About the Editors

Editor-in-Chief:

Mark Saul is the Senior Scientist at the Julia Robinson Mathematics Festival (JRMF). The JRMF runs non-competitive after-school events in which students engage cooperatively in solving non-standard mathematical problems and activities. The festivals have reached thousands of students in 25 states and 6 foreign countries.

Saul worked as Director of Competitions for the Mathematical Association of America, directed the Center for Mathematical Talent at the Courant Institute of Mathematical Sciences at New York University, served as a program officer for the National Science Foundation, and was a senior scholar for the John Templeton Foundation. He received the Presidential Awards for Excellence in Mathematics and Science Teaching in 1984.

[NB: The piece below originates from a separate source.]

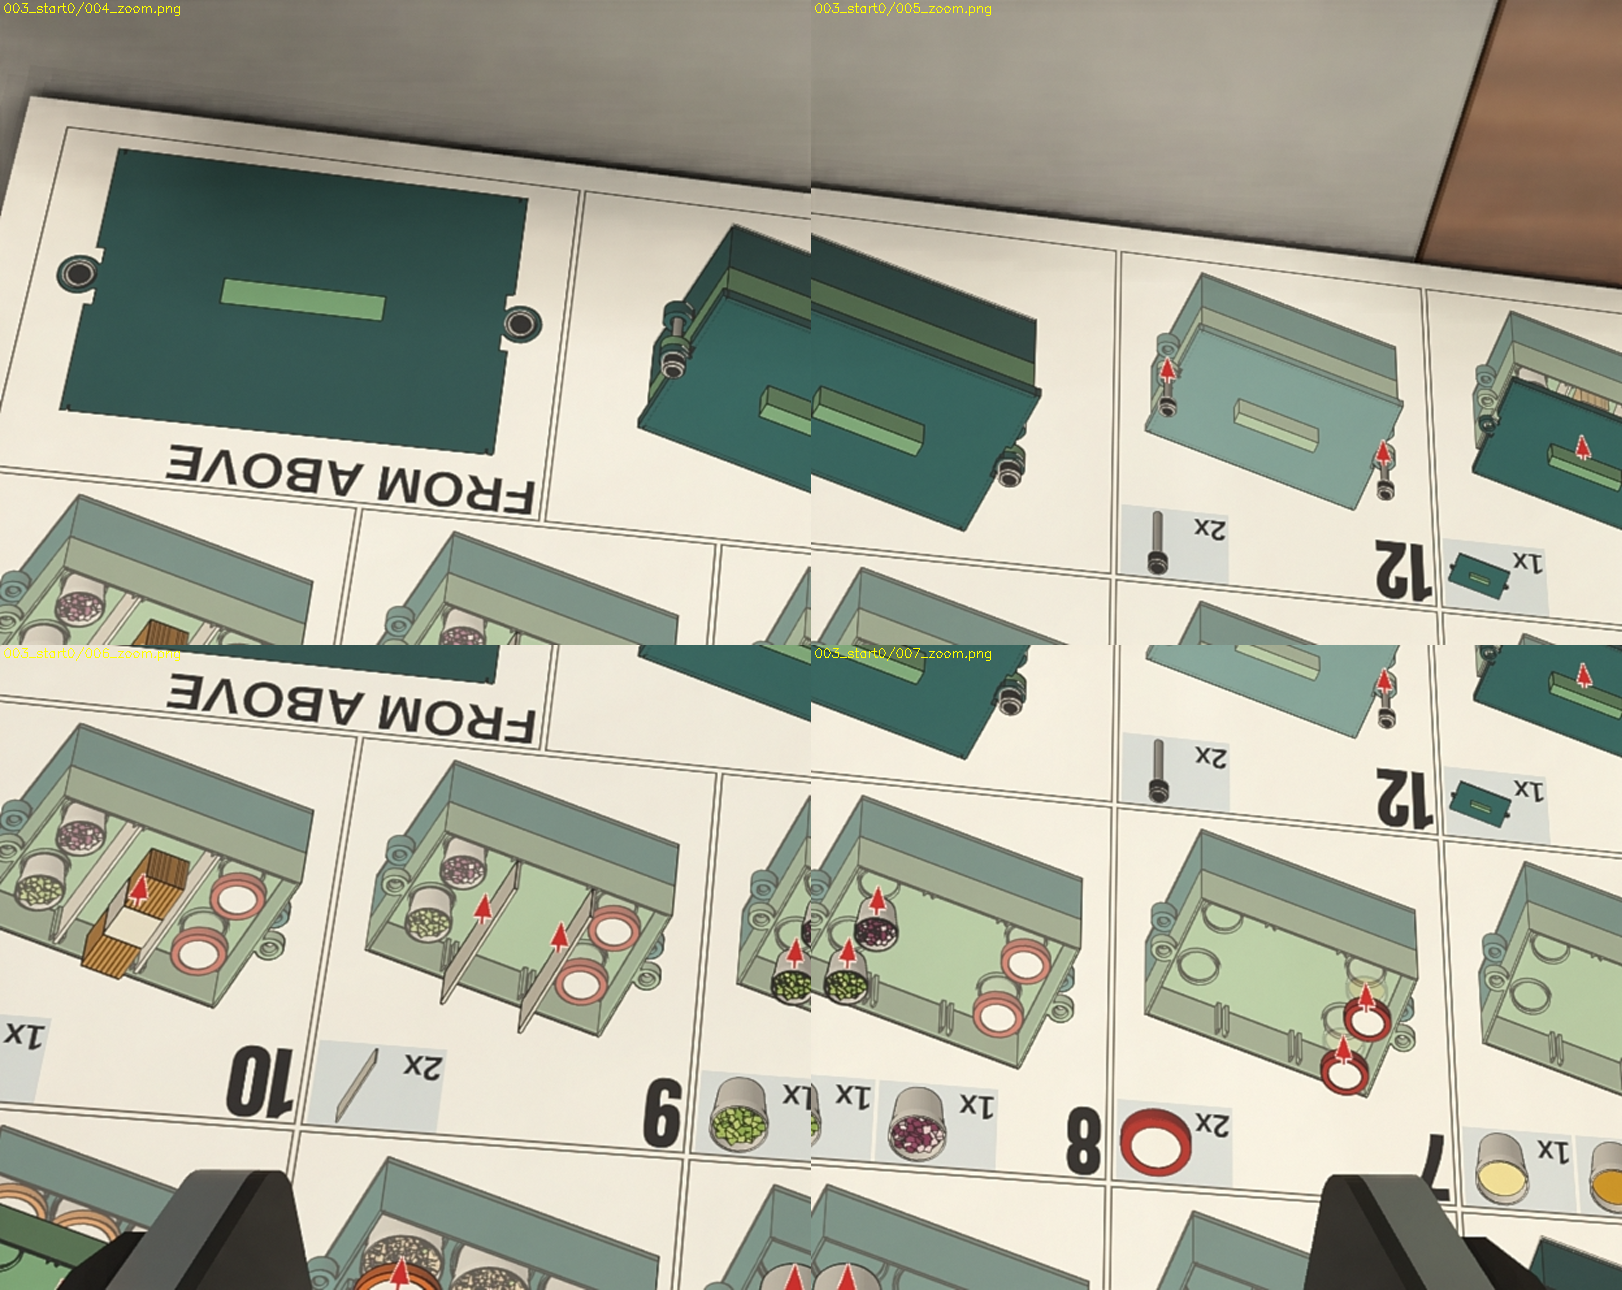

Saul went to public schools in the Bronx, then got his BA from Columbia University and his Ph.D. from NYU. He spent 35 years in and around New York, teaching mathematics in classrooms from grades 3 through 12. While teaching, Saul directed the Research Science Institute at MIT for twelve years. Internationally, he co-directed the AAAS Olympiad program, which brought US students from minority backgrounds to the Pan-African Mathematics Olympiad and similar olympiads in Latin America. He initiated a student exchange program between Russian and American students, as well as an "Intel/Westinghouse" style competition for students of mathematics in China. He served as President of the American Regions Mathematics League, mathematics field editor of Quantum (the English-language version of the Russian journal Kvant), a board member of the National Council of Teachers of Mathematics, and a member of the Mathematical Sciences Education Board.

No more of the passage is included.